But when Christ appeared as a high priest of the good things that have come… he entered once for all into the holy places, not by means of the blood of goats and calves but by means of his own blood, thus securing an eternal redemption. For if the blood of goats and bulls, and the sprinkling of defiled persons with the ashes of a heifer, sanctify for the purification of the flesh, how much more will the blood of Christ, who through the eternal Spirit offered himself without blemish to God, purify our conscience from dead works to serve the living God. (Hebrews 9:11-14)
According to the Bible, human sinfulness cuts us off from a holy God, so he sent his Son to take on a human life and then die to redeem us from our sins. Through faith, Christ’s blood atones for us so we can come into the presence of God as children rather than condemned sinners.
For those raised in the church, such a summary of the gospel may seem natural and intuitive, but for many unbelievers it is a weird, incomprehensible idea. Some even see it as unjust and wicked. Why would God demand blood before he forgave? And how can one person’s blood, shed two thousand years ago, have any effect on my own, personal guilt anyway?
Whether or not these questions trouble you, they are worth considering because they do trouble many of your neighbors, who see them as intellectual or moral barriers to belief in the gospel. It is hard to find the promise of redemption compelling if you think the means by which it is offered are fundamentally flawed. So we need good answers to objections like this.
But first we have to consider whether we are even asking the right questions in the right way.
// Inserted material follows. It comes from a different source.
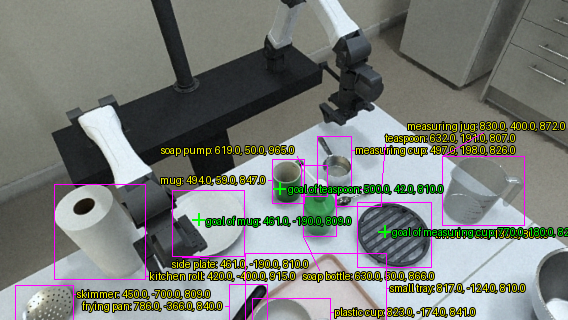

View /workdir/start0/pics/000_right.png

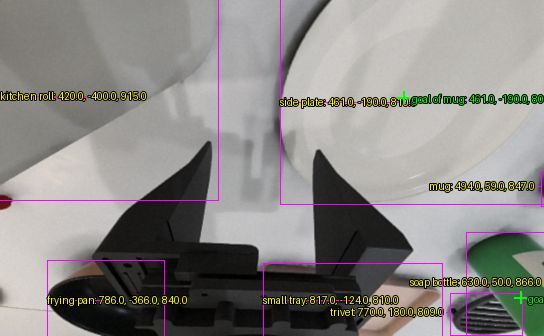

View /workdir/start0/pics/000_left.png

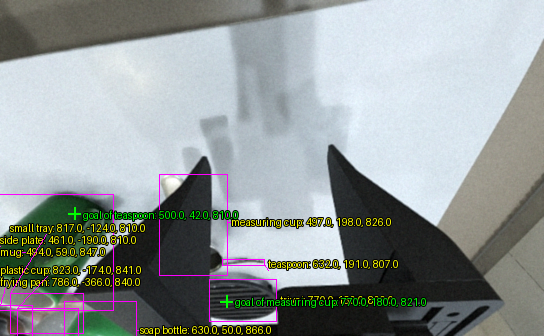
We live in an irrationally rationalistic age; because the material universe operates according to principles we can observe, measure, and analyze, we expect everything else to do the same. One sometimes gets the impression that Christ’s atoning sacrifice can only be valid if we are able to work out an equation by which sin times humanity minus Jesus-squared equals forgiveness.
The problem with such an insistence on comprehensibility is that our redemption is the working out of a divine justice which we cannot fully grasp. We understand God’s justice by analogy to what justice looks like here on earth, but analogies can only go so far. Consider what it means to be a person, for example. We can somewhat understand God’s personhood by comparison to our own, but then we stumble into the complexity of the Trinity and suddenly find ourselves out of our depth. The analogy is true, but not comprehensive. Similarly, God’s creativity, his power, his love, all start analogously to ours but exceed their human images in ways we simply cannot conceive. Who knows what levels of divine justice might simply be lost in our shallow earthly version?
If Jesus’ sacrificial death happened, then God exists. If God exists, then there are depths of reality which we cannot expect to fully grasp. And if there are depths of reality we cannot fully grasp, then Jesus’ sacrificial death may operate along lines which we cannot fully map or explore. The idea that the atonement is only plausible if we understand exactly how it works is, frankly, laughable.
It may seem like that puts us back where we started, and, in a sense, it does. We still have difficult questions and it still does not seem like we can work out the answers for ourselves. But we’ve actually made a good deal of progress, because it is now apparent that it does not make sense to expect to be able to work out the answers for ourselves. We need to reconsider how to approach the question. When we are trying to form an opinion about something we cannot see, it makes sense to get our information from someone who can see it. If we are trying to form an opinion about divine justice, we have to look to the only one who can see it fully: God himself.
This may seem like cheating or begging the question somehow. But it’s really just common sense. If we truly are cut off from God by sin, and if there truly is a way back to him, then he is going to have to be the one to point it out. And in fact, because he is gracious to us, he has not only pointed it out but he has also given us ample reason to trust him as he does so.
According to the Scriptures, “the wages of sin is death” (Rom 6:23). Even if we acknowledge that we cannot see the full picture of sin and justice, it’s easy to feel that such a sentence is too harshly punitive. However, it is a good deal harder to make that case when we realize that the weight of the punishment fell on the same one who pronounced it. God decreed man must die for sin, then became man and died for the sin of men. No human can fully explain why only death can clear sin’s ledger, but our innate sense of justice can tell us that it is safe to trust someone who has—in the most literal sense—skin in the game.
The rest of Romans 6:23 tells us “the free gift of God is eternal life in Christ Jesus our Lord.” Again, the temptation is to quibble. How exactly can Jesus’ substitutionary death satisfy the scales of cosmic justice? But now we find our own objections clashing with one another. A moment ago, we accused God of being overly harsh and exacting in his punishment when he demanded blood to wash away sin. Is he now also, simultaneously, too lenient and gracious by pouring out his own blood to do the washing?
If God’s justice seems to go too far in both directions, perhaps it is because we have stumbled out of the kiddie pool of our earthly sense of justice into the ocean of the Creator’s fierce and holy righteousness. If we cannot plumb its depths, the safest thing to do is to trust the One who has promised to make a way through it.